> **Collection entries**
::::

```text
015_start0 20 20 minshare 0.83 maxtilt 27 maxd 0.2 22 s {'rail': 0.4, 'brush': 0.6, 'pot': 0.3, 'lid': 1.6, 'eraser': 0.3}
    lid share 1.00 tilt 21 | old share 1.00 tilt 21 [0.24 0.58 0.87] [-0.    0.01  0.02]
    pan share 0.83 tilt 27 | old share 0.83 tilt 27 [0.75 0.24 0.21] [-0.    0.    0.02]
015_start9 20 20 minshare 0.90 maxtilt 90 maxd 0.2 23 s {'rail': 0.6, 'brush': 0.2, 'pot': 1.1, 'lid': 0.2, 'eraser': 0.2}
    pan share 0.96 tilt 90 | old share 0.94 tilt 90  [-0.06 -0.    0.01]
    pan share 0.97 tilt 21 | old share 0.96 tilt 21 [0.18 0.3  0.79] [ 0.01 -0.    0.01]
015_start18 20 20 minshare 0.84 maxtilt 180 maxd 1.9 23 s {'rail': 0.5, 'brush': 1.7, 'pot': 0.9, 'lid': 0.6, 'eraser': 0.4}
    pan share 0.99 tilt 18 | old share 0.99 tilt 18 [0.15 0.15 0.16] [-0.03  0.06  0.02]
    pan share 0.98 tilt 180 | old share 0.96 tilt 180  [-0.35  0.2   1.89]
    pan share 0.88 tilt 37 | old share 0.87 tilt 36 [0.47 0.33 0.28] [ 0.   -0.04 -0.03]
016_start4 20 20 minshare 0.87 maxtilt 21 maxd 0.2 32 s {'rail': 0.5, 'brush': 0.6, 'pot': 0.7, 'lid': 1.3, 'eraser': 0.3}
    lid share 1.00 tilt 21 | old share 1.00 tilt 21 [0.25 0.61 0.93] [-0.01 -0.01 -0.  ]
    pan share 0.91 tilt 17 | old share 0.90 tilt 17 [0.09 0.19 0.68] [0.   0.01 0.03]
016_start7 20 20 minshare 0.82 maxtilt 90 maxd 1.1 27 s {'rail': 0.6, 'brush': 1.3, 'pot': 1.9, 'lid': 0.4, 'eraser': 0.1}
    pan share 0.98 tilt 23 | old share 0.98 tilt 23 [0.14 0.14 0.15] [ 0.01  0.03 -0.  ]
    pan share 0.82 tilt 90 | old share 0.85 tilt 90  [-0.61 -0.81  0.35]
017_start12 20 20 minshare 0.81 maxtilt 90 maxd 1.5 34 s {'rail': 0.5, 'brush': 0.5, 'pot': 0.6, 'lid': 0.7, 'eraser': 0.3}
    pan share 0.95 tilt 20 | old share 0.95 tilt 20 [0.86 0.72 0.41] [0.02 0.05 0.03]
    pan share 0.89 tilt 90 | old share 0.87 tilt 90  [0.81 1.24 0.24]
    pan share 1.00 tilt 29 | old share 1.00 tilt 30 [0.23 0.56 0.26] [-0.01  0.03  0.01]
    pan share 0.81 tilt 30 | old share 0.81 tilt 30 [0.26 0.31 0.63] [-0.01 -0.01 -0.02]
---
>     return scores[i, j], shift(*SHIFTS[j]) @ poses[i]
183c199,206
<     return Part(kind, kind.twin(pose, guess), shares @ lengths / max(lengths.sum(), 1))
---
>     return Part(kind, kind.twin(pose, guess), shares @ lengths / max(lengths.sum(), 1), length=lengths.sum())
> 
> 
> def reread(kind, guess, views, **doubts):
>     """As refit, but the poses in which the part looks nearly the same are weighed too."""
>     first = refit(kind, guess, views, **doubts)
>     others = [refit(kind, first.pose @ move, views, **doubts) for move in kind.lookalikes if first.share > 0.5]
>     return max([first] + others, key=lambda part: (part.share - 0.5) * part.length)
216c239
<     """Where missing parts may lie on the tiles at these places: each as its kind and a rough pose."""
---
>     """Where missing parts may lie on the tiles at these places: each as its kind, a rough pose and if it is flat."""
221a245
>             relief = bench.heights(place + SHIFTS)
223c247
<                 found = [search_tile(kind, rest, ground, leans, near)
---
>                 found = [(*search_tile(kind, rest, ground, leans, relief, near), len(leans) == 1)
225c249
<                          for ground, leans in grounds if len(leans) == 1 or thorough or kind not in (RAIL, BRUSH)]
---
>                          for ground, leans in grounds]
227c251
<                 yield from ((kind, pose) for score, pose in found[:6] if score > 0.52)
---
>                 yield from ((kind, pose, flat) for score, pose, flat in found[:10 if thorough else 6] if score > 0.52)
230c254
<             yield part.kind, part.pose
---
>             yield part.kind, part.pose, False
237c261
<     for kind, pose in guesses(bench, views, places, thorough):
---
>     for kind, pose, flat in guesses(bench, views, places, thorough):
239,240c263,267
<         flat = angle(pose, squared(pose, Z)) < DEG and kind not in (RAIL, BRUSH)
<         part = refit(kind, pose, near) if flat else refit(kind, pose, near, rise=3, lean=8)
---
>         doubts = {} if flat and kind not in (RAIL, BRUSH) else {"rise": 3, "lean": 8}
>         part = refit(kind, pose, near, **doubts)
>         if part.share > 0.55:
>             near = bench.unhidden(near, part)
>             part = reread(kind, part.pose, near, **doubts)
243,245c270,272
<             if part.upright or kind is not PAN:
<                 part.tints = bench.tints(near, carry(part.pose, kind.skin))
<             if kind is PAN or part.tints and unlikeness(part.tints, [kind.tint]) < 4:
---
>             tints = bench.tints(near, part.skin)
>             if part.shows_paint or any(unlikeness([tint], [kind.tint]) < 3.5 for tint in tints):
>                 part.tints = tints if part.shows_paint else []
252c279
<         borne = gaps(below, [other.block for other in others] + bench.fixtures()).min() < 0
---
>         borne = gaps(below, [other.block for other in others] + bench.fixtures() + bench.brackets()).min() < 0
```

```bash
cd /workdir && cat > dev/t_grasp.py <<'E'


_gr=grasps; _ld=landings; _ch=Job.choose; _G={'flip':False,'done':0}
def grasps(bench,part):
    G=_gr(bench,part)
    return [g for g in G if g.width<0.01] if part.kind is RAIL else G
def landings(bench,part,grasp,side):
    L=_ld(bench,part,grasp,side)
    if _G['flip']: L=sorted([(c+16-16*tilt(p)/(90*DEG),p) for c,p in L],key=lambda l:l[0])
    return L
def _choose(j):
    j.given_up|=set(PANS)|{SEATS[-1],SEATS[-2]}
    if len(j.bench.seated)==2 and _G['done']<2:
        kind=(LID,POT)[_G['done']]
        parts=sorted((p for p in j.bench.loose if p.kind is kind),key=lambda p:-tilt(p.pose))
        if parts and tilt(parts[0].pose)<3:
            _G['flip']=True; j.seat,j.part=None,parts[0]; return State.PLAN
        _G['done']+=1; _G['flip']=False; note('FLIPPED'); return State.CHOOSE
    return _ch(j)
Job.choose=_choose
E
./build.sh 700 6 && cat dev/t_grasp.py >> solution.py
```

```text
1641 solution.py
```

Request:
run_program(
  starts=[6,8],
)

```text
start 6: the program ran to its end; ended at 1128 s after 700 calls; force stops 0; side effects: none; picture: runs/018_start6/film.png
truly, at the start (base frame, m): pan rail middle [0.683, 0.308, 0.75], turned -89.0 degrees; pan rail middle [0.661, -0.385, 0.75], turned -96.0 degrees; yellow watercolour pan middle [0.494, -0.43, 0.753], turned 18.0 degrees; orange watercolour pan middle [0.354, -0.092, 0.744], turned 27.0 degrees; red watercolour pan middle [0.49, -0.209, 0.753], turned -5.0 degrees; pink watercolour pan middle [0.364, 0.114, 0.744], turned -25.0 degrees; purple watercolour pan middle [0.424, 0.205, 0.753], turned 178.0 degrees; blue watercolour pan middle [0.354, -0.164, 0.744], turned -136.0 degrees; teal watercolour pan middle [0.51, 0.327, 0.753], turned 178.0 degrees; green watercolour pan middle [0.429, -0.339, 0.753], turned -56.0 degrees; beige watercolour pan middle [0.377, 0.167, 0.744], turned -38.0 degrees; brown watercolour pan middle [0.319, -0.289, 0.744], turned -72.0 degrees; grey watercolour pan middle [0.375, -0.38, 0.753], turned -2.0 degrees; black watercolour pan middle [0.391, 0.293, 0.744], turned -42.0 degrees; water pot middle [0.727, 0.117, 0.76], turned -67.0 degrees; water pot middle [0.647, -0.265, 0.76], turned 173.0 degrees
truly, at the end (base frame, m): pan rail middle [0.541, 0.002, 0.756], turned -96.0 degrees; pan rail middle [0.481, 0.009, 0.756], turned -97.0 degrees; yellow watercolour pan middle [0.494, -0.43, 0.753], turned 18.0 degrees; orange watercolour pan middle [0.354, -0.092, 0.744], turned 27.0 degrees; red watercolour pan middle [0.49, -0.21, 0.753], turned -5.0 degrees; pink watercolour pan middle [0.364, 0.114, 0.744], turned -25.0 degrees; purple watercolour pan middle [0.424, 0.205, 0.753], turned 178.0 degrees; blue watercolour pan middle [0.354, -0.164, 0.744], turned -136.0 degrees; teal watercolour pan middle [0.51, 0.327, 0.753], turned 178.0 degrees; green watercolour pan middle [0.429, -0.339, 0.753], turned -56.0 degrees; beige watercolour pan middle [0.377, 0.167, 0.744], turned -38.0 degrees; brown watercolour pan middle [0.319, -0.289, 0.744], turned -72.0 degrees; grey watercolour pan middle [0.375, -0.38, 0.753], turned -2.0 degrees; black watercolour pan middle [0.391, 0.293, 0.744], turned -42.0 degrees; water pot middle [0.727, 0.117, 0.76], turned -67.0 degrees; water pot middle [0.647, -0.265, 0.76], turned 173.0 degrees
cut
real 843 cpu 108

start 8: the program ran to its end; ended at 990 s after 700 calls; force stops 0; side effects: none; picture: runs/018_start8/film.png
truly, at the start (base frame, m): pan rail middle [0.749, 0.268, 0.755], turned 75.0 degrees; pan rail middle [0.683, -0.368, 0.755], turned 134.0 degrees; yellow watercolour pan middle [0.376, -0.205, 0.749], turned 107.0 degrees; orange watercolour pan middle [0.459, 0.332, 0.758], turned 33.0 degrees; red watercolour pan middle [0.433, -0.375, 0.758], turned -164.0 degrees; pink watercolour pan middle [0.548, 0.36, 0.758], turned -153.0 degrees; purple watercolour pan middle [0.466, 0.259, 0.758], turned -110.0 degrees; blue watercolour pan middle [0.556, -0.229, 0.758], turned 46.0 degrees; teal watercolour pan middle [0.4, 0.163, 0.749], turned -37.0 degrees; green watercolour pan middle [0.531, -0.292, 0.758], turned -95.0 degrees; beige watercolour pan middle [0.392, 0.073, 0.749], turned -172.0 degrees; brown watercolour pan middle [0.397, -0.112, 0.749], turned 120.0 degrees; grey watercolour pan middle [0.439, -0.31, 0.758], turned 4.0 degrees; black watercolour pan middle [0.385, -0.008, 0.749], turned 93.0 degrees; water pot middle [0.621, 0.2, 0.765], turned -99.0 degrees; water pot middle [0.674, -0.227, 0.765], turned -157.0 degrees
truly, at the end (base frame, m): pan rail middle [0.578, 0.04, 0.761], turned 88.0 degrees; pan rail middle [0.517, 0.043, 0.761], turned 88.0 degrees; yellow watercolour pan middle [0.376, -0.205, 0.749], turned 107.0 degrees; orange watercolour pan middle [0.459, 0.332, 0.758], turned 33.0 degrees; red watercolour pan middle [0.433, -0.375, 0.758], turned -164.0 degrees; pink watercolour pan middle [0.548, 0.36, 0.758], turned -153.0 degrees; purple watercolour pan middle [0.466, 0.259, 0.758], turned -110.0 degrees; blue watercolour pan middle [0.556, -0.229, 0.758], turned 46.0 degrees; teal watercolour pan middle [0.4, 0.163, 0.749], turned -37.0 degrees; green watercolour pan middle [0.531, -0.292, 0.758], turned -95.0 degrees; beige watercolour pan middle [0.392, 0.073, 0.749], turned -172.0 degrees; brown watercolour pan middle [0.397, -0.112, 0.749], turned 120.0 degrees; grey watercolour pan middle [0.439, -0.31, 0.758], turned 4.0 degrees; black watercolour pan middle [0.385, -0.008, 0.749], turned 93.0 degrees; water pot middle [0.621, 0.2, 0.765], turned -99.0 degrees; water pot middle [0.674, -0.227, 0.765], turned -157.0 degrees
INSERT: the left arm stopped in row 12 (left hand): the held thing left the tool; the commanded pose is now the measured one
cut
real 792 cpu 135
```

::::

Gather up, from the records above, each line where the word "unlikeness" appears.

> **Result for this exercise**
<             if kind is PAN or part.tints and unlikeness(part.tints, [kind.tint]) < 4:
>             if part.shows_paint or any(unlikeness([tint], [kind.tint]) < 3.5 for tint in tints):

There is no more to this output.